3. Norserunt04:28 - 15 May, 2017
What is this woman exactly complaining about, not being able to monopolize the baked goods industry in Armenia? And she thinks she will have it a better in Germany? Why dont I feel sorry for this woman? Typical Armenian complainer.
4. Zohrab22:31 - 15 May, 2017
All knockers sit back and knock
5. Վաrouj09:54 - 16 May, 2017
I have over two dozen friends and relatives with small businesses in Armenia some have started new ones in the last couple of years. Let me tell you it's very free compared to some countries and more restrictive than others but in now way shape or form have any of them ever complained about regulations slowing them down. There will always be exceptions I understand. But for every loser there is a winner. Just look at last week another 10 start ups in the IT SECTOR got funding. You won't read about it on the cup half empty websites.
6. Sanjay Kumar Yadav09:58 - 16 May, 2017
It is bad for armenian market as well as free market. Becoz Armenia is starting stage in multiple business. I think Government should help them. My country(Nepal) is also in same phase.
7. Davit11:29 - 16 May, 2017
when the government wasn't strict in its tax collection, they complained about that. When the government decided to become strict in tax collection, they complain about that. I'm sorry that you were forced to compete in the free market and were forced to pay taxes that you own to your country. Congratulations on being a traitor to your nation, and abandoning it in its time of need when you clearly have the funds to stay.
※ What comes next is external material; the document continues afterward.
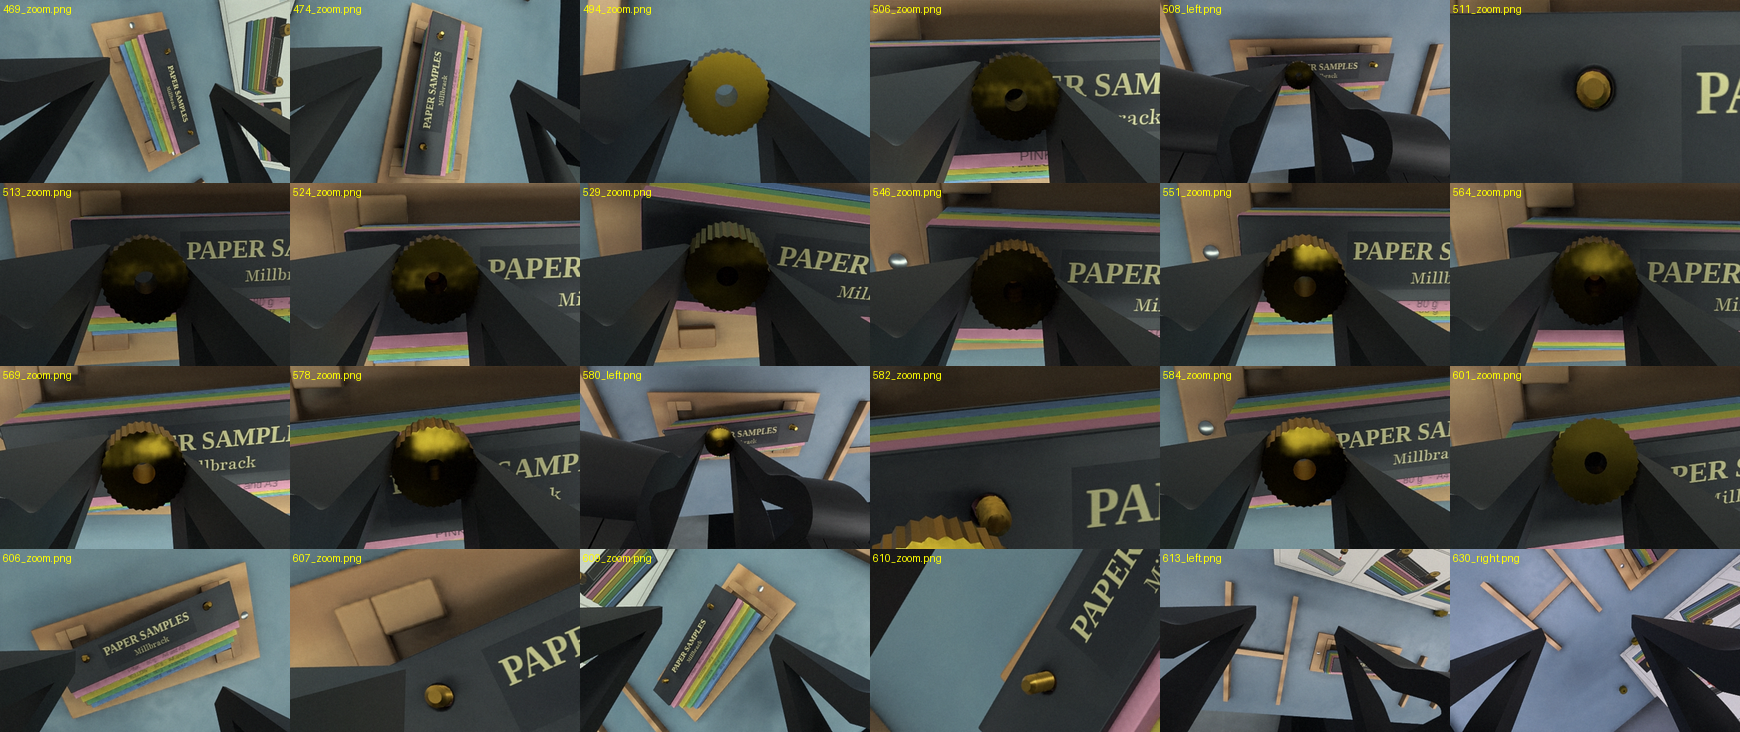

8. Varouj18:10 - 16 May, 2017
Well said Sanjay and Davit Perhaps HETQ should bring together marketing consultants for all those struggling with their businesses to see why the products aren't really selling, what is wrong the product, price, plaeement, or promotion, these are the first things you learn in marketing class.. you can't blame a government unless you're living in the USSR or N. Korea.
9. Vahe07:38 - 17 May, 2017
She has worked hard all her life with love and dedication to family and country, then Supermarkets come along and stamp all over her, I don't blame her for moving !
10. Levon17:35 - 17 May, 2017
And those supermarkets , like Yerevan City and SAS, are owned by individuals with access to the government. A few years ago, when Carrefour tried to enter the market in Armenia, Yerevan City's Samvel Aleksanyan tried to pull strings to prevent it. Talk about a "free market" in Armenia is nonsense.